Réunie le mercredi 10 novembre 1999 , sous la présidence de M. Jacques Bimbenet, vice-président , la commission a procédé à l'examen du rapport pour avis de M. Jean Chérioux sur le projet de loi de finances pour 2000 (crédits consacrés à la solidarité ).

Après avoir rappelé que les crédits relatifs à la solidarité s'élevaient à 81,27 milliards de francs pour 2000, soit une hausse de 4,5 % à structure constante, hors mouvement de crédits relatifs à la mise en oeuvre de la couverture maladie universelle, M. Jean Chérioux, rapporteur pour avis, a indiqué que ces crédits pouvaient être regroupés sous deux actions.

Concernant l'intégration et la lutte contre l'exclusion, action dotée d'un montant de crédits de 45 milliards de francs, il a observé tout d'abord que le revenu minimum d'insertion (RMI) et l'allocation de parent isolé (API) absorbaient la majeure partie des marges de croissance des crédits.
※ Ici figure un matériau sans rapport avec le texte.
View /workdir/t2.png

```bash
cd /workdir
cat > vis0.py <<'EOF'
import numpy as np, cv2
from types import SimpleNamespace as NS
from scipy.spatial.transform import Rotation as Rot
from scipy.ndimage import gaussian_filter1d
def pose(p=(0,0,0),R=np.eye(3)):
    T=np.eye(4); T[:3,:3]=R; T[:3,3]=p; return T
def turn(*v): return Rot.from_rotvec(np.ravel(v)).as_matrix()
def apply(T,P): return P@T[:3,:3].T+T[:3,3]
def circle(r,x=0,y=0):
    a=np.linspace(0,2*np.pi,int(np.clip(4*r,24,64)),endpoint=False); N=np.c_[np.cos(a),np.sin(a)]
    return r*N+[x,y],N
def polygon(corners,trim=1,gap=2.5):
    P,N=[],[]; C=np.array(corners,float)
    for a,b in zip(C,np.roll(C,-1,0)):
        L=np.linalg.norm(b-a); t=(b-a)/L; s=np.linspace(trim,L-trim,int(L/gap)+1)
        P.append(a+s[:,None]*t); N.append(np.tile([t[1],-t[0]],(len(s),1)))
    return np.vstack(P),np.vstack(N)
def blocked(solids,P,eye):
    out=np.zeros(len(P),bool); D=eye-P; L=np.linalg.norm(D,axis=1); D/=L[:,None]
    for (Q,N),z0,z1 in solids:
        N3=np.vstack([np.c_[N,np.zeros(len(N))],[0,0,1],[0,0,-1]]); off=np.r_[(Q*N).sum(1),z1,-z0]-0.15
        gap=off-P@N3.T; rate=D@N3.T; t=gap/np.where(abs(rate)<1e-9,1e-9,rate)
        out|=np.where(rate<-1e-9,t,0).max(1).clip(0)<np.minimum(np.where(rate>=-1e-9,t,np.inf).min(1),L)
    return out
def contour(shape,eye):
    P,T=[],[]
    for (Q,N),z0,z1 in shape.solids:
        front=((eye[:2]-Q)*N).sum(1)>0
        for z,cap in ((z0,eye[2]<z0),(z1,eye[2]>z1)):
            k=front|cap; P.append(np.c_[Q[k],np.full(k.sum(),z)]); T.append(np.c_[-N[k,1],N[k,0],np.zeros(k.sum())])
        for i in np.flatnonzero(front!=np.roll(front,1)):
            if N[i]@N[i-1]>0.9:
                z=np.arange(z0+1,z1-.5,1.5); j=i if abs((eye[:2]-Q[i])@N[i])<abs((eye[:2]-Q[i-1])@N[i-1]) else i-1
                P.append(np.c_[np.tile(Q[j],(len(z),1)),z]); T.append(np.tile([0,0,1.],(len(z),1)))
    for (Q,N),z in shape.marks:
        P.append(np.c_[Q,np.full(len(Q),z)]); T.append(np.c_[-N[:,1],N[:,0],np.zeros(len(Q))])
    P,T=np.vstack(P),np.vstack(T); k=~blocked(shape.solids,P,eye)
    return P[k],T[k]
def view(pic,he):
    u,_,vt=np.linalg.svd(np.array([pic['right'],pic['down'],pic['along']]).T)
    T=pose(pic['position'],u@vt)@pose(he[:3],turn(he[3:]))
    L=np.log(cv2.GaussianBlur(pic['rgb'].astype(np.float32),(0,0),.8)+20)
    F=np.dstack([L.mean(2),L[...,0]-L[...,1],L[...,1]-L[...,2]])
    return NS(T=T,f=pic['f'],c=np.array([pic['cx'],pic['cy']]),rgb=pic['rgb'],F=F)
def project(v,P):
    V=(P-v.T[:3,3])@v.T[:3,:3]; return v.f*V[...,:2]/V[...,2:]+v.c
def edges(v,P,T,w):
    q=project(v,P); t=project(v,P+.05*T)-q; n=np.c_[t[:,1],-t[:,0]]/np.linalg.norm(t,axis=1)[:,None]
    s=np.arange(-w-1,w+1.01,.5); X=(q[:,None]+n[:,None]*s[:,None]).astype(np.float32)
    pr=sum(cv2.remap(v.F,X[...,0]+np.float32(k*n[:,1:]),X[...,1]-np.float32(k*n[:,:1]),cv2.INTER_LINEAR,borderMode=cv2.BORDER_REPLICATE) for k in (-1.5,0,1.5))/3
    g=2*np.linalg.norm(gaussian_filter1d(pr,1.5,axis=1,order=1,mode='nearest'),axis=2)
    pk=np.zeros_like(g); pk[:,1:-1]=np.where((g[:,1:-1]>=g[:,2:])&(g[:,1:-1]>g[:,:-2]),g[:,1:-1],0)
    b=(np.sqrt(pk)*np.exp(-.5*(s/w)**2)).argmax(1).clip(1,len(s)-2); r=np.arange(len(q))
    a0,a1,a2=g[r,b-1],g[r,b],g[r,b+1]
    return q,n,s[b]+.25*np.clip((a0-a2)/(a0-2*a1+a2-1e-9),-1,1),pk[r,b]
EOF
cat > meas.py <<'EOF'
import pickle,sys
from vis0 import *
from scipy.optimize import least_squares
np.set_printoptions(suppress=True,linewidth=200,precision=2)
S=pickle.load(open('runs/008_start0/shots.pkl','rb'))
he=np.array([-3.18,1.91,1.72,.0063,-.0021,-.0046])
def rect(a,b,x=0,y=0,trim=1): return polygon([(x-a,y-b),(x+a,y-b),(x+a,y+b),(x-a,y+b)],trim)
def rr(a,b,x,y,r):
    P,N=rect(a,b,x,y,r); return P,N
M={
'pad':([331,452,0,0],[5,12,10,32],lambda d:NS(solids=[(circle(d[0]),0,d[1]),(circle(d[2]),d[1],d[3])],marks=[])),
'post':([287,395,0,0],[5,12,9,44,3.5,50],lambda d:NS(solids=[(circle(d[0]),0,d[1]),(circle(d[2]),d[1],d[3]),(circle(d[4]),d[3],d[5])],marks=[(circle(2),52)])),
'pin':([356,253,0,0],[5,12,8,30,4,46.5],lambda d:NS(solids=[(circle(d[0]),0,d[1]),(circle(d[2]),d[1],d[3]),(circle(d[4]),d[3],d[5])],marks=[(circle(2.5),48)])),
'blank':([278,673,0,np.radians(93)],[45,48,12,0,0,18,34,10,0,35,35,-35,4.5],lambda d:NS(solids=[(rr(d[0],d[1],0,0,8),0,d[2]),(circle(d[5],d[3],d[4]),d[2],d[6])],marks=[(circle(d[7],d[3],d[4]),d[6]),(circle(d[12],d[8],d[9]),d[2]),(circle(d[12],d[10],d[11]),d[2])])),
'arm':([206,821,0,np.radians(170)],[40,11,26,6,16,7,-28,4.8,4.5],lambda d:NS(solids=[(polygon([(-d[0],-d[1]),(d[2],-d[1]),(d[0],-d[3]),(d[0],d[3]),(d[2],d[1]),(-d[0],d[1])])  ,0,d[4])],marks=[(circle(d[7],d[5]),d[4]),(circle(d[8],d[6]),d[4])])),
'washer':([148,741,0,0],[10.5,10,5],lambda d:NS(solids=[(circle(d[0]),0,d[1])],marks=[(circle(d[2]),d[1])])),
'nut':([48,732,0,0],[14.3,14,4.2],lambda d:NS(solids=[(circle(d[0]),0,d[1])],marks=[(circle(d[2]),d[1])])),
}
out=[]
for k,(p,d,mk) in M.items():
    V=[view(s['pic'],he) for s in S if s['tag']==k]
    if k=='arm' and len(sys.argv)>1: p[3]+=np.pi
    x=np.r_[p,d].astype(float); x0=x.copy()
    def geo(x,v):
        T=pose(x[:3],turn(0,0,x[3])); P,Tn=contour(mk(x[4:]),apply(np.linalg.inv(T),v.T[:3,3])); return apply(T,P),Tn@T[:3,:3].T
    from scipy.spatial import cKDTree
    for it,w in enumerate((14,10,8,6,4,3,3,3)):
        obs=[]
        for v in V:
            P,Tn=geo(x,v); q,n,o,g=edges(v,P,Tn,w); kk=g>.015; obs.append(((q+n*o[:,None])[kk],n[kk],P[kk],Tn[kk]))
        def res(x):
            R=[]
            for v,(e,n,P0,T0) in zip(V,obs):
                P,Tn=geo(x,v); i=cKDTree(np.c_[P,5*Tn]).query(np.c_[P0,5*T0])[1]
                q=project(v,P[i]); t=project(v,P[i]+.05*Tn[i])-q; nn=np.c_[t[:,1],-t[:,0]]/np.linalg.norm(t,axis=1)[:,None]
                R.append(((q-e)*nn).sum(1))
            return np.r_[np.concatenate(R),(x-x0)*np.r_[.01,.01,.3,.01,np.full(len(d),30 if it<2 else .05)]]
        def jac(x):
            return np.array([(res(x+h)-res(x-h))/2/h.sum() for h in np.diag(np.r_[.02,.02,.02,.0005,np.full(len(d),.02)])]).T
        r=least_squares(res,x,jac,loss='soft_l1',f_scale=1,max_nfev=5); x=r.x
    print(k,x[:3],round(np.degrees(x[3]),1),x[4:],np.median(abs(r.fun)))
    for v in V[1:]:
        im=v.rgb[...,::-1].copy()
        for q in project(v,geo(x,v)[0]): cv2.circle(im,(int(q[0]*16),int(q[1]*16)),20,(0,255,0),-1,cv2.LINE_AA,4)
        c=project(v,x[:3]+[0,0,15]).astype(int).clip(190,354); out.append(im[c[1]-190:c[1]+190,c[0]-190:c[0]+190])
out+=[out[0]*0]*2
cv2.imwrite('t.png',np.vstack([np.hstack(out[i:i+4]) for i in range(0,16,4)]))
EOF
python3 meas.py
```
Concernant le RMI, il a souligné que la progression de 8,71 % des crédits encore forte malgré la baisse du chômage trouvait largement son origine dans la décision de revalorisation de l'allocation prise en décembre 1998. Rappelant que le volet insertion du RMI restait toujours à la traîne, il a regretté que l'on n'ait pas encore constaté de diminution du " noyau dur " des titulaires de longue durée du RMI.

S'agissant de l'action relative au développement social d'un montant de 36,6 milliards de francs, M. Jean Chérioux, rapporteur pour avis, a mis l'accent sur le problème de la prise en charge des frais de formation des emplois-jeunes recrutés par l'éducation nationale orientés vers les établissements de formation des travailleurs sociaux (EFTS).

S'agissant des crédits relatifs aux handicapés, il a évoqué l'augmentation continue du nombre de titulaires de l'allocation adultes handicapés (AAH) au cours de ces dernières années en regrettant l'apparition de fait de la notion de " handicap social " qui conduit parfois à transformer l'AAH en une sorte de " RMI consolidé ". Il a souligné l'importance d'une médicalisation renforcée et d'une coordination améliorée des commissions techniques d'orientation et de reclassement professionnel (COTOREP).

Evoquant ensuite l'évolution de la dépense d'action sociale et médico-sociale des départements d'un montant de 81 milliards de francs en 1998, M. Jean Chérioux, rapporteur pour avis, s'est félicité que la progression se soit maintenue à 3 % en 1998 tout en s'inquiétant des menaces qui pesaient sur la poursuite de ce ralentissement en raison de la montée en charge de la prestation spécifique dépendance, de l'impact inéluctable de la question de la prise en charge des personnes handicapées vieillissantes et de l'augmentation sensible des dépenses d'aide sociale à l'enfance.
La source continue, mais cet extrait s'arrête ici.